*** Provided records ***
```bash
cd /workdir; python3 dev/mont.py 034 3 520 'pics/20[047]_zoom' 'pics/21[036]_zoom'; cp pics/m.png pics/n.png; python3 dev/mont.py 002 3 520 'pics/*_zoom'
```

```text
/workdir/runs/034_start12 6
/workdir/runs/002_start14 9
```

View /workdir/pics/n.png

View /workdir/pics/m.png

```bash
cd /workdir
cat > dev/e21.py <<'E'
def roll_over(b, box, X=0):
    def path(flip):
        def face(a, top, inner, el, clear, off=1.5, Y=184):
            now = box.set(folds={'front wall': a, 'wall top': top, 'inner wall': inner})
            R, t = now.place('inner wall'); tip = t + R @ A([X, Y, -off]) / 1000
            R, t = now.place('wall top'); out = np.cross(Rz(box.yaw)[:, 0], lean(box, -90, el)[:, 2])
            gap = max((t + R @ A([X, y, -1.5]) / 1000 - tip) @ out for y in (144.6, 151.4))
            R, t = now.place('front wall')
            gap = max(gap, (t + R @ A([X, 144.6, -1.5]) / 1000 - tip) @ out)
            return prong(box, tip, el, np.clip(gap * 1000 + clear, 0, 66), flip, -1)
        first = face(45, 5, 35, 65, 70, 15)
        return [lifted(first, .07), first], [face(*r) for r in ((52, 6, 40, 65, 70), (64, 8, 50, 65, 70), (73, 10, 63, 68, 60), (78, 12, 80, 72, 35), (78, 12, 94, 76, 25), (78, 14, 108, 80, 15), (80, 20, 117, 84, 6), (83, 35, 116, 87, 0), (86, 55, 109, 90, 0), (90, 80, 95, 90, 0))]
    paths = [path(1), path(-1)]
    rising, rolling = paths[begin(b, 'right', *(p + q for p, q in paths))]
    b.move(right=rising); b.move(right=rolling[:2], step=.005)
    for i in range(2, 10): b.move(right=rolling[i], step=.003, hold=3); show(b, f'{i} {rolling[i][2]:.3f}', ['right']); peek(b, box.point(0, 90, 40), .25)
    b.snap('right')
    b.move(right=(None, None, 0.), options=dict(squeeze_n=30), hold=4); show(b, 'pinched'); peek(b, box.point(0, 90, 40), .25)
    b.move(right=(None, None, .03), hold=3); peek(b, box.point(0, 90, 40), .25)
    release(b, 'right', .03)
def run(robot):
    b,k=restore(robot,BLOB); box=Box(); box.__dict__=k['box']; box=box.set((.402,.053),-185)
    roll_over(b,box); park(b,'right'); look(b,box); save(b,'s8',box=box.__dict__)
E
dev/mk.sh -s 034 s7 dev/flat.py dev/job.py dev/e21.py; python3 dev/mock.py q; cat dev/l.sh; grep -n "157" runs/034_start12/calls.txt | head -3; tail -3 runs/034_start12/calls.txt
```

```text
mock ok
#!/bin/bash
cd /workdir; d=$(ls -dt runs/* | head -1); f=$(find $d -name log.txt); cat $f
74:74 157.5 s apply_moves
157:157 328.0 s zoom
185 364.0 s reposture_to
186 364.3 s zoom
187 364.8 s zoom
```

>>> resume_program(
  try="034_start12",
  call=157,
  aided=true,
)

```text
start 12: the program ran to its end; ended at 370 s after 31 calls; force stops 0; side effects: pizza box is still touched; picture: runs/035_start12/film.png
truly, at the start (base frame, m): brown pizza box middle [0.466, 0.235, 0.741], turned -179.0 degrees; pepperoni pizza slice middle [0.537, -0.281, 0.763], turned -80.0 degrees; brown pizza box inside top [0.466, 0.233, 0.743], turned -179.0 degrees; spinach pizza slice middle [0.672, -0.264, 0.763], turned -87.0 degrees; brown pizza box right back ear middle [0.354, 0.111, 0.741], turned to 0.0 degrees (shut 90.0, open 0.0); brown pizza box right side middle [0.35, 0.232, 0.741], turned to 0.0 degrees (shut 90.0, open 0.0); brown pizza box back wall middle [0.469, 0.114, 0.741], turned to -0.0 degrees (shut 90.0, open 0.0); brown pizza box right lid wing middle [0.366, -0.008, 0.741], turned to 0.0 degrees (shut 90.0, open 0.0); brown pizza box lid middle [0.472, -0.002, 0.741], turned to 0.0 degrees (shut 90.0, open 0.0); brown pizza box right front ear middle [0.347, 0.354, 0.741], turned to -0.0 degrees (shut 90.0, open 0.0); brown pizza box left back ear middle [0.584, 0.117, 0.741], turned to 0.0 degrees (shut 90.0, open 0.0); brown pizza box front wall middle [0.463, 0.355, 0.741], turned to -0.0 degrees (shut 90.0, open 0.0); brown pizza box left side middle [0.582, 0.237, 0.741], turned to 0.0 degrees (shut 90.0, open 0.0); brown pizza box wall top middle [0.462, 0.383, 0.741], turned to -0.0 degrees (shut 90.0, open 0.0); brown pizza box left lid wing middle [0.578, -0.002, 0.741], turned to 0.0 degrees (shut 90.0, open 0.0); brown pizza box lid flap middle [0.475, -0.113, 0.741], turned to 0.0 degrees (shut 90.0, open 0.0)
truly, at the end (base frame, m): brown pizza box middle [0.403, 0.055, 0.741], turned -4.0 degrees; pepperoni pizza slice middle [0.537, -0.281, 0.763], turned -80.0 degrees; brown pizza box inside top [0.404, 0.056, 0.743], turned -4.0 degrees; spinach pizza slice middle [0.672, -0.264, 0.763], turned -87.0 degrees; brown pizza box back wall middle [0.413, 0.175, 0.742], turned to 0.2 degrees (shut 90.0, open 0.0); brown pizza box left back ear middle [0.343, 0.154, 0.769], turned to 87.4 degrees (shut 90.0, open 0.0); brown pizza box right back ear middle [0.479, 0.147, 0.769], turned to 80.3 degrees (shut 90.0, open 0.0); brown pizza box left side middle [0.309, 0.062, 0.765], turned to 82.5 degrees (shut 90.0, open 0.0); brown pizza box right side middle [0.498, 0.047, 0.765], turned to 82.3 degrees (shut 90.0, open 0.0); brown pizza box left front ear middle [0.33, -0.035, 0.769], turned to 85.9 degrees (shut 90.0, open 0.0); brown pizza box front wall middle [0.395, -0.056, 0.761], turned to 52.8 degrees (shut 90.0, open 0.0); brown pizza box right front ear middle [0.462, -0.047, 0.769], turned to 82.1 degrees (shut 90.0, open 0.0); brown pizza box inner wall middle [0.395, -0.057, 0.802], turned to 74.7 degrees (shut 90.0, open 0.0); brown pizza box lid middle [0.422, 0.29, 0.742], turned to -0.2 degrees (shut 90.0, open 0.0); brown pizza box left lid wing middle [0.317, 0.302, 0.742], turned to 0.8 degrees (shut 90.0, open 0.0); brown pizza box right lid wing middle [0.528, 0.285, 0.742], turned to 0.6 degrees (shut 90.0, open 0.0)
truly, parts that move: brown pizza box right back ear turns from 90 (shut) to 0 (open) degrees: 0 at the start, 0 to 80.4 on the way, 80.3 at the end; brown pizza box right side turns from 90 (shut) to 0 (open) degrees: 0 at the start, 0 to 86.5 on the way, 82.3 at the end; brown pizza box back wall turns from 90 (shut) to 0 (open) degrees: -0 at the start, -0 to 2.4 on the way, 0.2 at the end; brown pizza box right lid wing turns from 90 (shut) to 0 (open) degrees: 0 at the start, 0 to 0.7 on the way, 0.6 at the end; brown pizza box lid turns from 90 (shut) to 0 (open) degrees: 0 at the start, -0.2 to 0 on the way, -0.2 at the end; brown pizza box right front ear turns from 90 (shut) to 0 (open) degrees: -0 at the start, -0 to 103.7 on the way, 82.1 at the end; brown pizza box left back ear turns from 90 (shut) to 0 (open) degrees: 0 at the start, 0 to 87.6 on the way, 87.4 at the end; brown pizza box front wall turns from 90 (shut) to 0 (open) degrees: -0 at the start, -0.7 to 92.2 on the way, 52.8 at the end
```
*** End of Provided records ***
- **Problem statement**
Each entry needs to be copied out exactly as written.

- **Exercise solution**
```bash
cd /workdir; python3 dev/mont.py 034 3 520 'pics/20[047]_zoom' 'pics/21[036]_zoom'; cp pics/m.png pics/n.png; python3 dev/mont.py 002 3 520 'pics/*_zoom'
```

```text
/workdir/runs/034_start12 6
/workdir/runs/002_start14 9
```

View /workdir/pics/n.png

View /workdir/pics/m.png

```bash
cd /workdir
cat > dev/e21.py <<'E'
def roll_over(b, box, X=0):
    def path(flip):
        def face(a, top, inner, el, clear, off=1.5, Y=184):
            now = box.set(folds={'front wall': a, 'wall top': top, 'inner wall': inner})
            R, t = now.place('inner wall'); tip = t + R @ A([X, Y, -off]) / 1000
            R, t = now.place('wall top'); out = np.cross(Rz(box.yaw)[:, 0], lean(box, -90, el)[:, 2])
            gap = max((t + R @ A([X, y, -1.5]) / 1000 - tip) @ out for y in (144.6, 151.4))
            R, t = now.place('front wall')
            gap = max(gap, (t + R @ A([X, 144.6, -1.5]) / 1000 - tip) @ out)
            return prong(box, tip, el, np.clip(gap * 1000 + clear, 0, 66), flip, -1)
        first = face(45, 5, 35, 65, 70, 15)
        return [lifted(first, .07), first], [face(*r) for r in ((52, 6, 40, 65, 70), (64, 8, 50, 65, 70), (73, 10, 63, 68, 60), (78, 12, 80, 72, 35), (78, 12, 94, 76, 25), (78, 14, 108, 80, 15), (80, 20, 117, 84, 6), (83, 35, 116, 87, 0), (86, 55, 109, 90, 0), (90, 80, 95, 90, 0))]
    paths = [path(1), path(-1)]
    rising, rolling = paths[begin(b, 'right', *(p + q for p, q in paths))]
    b.move(right=rising); b.move(right=rolling[:2], step=.005)
    for i in range(2, 10): b.move(right=rolling[i], step=.003, hold=3); show(b, f'{i} {rolling[i][2]:.3f}', ['right']); peek(b, box.point(0, 90, 40), .25)
    b.snap('right')
    b.move(right=(None, None, 0.), options=dict(squeeze_n=30), hold=4); show(b, 'pinched'); peek(b, box.point(0, 90, 40), .25)
    b.move(right=(None, None, .03), hold=3); peek(b, box.point(0, 90, 40), .25)
    release(b, 'right', .03)
def run(robot):
    b,k=restore(robot,BLOB); box=Box(); box.__dict__=k['box']; box=box.set((.402,.053),-185)
    roll_over(b,box); park(b,'right'); look(b,box); save(b,'s8',box=box.__dict__)
E
dev/mk.sh -s 034 s7 dev/flat.py dev/job.py dev/e21.py; python3 dev/mock.py q; cat dev/l.sh; grep -n "157" runs/034_start12/calls.txt | head -3; tail -3 runs/034_start12/calls.txt
```

```text
mock ok
#!/bin/bash
cd /workdir; d=$(ls -dt runs/* | head -1); f=$(find $d -name log.txt); cat $f
74:74 157.5 s apply_moves
157:157 328.0 s zoom
185 364.0 s reposture_to
186 364.3 s zoom
187 364.8 s zoom
```

>>> resume_program(
  try="034_start12",
  call=157,
  aided=true,
)

```text
start 12: the program ran to its end; ended at 370 s after 31 calls; force stops 0; side effects: pizza box is still touched; picture: runs/035_start12/film.png
truly, at the start (base frame, m): brown pizza box middle [0.466, 0.235, 0.741], turned -179.0 degrees; pepperoni pizza slice middle [0.537, -0.281, 0.763], turned -80.0 degrees; brown pizza box inside top [0.466, 0.233, 0.743], turned -179.0 degrees; spinach pizza slice middle [0.672, -0.264, 0.763], turned -87.0 degrees; brown pizza box right back ear middle [0.354, 0.111, 0.741], turned to 0.0 degrees (shut 90.0, open 0.0); brown pizza box right side middle [0.35, 0.232, 0.741], turned to 0.0 degrees (shut 90.0, open 0.0); brown pizza box back wall middle [0.469, 0.114, 0.741], turned to -0.0 degrees (shut 90.0, open 0.0); brown pizza box right lid wing middle [0.366, -0.008, 0.741], turned to 0.0 degrees (shut 90.0, open 0.0); brown pizza box lid middle [0.472, -0.002, 0.741], turned to 0.0 degrees (shut 90.0, open 0.0); brown pizza box right front ear middle [0.347, 0.354, 0.741], turned to -0.0 degrees (shut 90.0, open 0.0); brown pizza box left back ear middle [0.584, 0.117, 0.741], turned to 0.0 degrees (shut 90.0, open 0.0); brown pizza box front wall middle [0.463, 0.355, 0.741], turned to -0.0 degrees (shut 90.0, open 0.0); brown pizza box left side middle [0.582, 0.237, 0.741], turned to 0.0 degrees (shut 90.0, open 0.0); brown pizza box wall top middle [0.462, 0.383, 0.741], turned to -0.0 degrees (shut 90.0, open 0.0); brown pizza box left lid wing middle [0.578, -0.002, 0.741], turned to 0.0 degrees (shut 90.0, open 0.0); brown pizza box lid flap middle [0.475, -0.113, 0.741], turned to 0.0 degrees (shut 90.0, open 0.0)
truly, at the end (base frame, m): brown pizza box middle [0.403, 0.055, 0.741], turned -4.0 degrees; pepperoni pizza slice middle [0.537, -0.281, 0.763], turned -80.0 degrees; brown pizza box inside top [0.404, 0.056, 0.743], turned -4.0 degrees; spinach pizza slice middle [0.672, -0.264, 0.763], turned -87.0 degrees; brown pizza box back wall middle [0.413, 0.175, 0.742], turned to 0.2 degrees (shut 90.0, open 0.0); brown pizza box left back ear middle [0.343, 0.154, 0.769], turned to 87.4 degrees (shut 90.0, open 0.0); brown pizza box right back ear middle [0.479, 0.147, 0.769], turned to 80.3 degrees (shut 90.0, open 0.0); brown pizza box left side middle [0.309, 0.062, 0.765], turned to 82.5 degrees (shut 90.0, open 0.0); brown pizza box right side middle [0.498, 0.047, 0.765], turned to 82.3 degrees (shut 90.0, open 0.0); brown pizza box left front ear middle [0.33, -0.035, 0.769], turned to 85.9 degrees (shut 90.0, open 0.0); brown pizza box front wall middle [0.395, -0.056, 0.761], turned to 52.8 degrees (shut 90.0, open 0.0); brown pizza box right front ear middle [0.462, -0.047, 0.769], turned to 82.1 degrees (shut 90.0, open 0.0); brown pizza box inner wall middle [0.395, -0.057, 0.802], turned to 74.7 degrees (shut 90.0, open 0.0); brown pizza box lid middle [0.422, 0.29, 0.742], turned to -0.2 degrees (shut 90.0, open 0.0); brown pizza box left lid wing middle [0.317, 0.302, 0.742], turned to 0.8 degrees (shut 90.0, open 0.0); brown pizza box right lid wing middle [0.528, 0.285, 0.742], turned to 0.6 degrees (shut 90.0, open 0.0)
truly, parts that move: brown pizza box right back ear turns from 90 (shut) to 0 (open) degrees: 0 at the start, 0 to 80.4 on the way, 80.3 at the end; brown pizza box right side turns from 90 (shut) to 0 (open) degrees: 0 at the start, 0 to 86.5 on the way, 82.3 at the end; brown pizza box back wall turns from 90 (shut) to 0 (open) degrees: -0 at the start, -0 to 2.4 on the way, 0.2 at the end; brown pizza box right lid wing turns from 90 (shut) to 0 (open) degrees: 0 at the start, 0 to 0.7 on the way, 0.6 at the end; brown pizza box lid turns from 90 (shut) to 0 (open) degrees: 0 at the start, -0.2 to 0 on the way, -0.2 at the end; brown pizza box right front ear turns from 90 (shut) to 0 (open) degrees: -0 at the start, -0 to 103.7 on the way, 82.1 at the end; brown pizza box left back ear turns from 90 (shut) to 0 (open) degrees: 0 at the start, 0 to 87.6 on the way, 87.4 at the end; brown pizza box front wall turns from 90 (shut) to 0 (open) degrees: -0 at the start, -0.7 to 92.2 on the way, 52.8 at the end
```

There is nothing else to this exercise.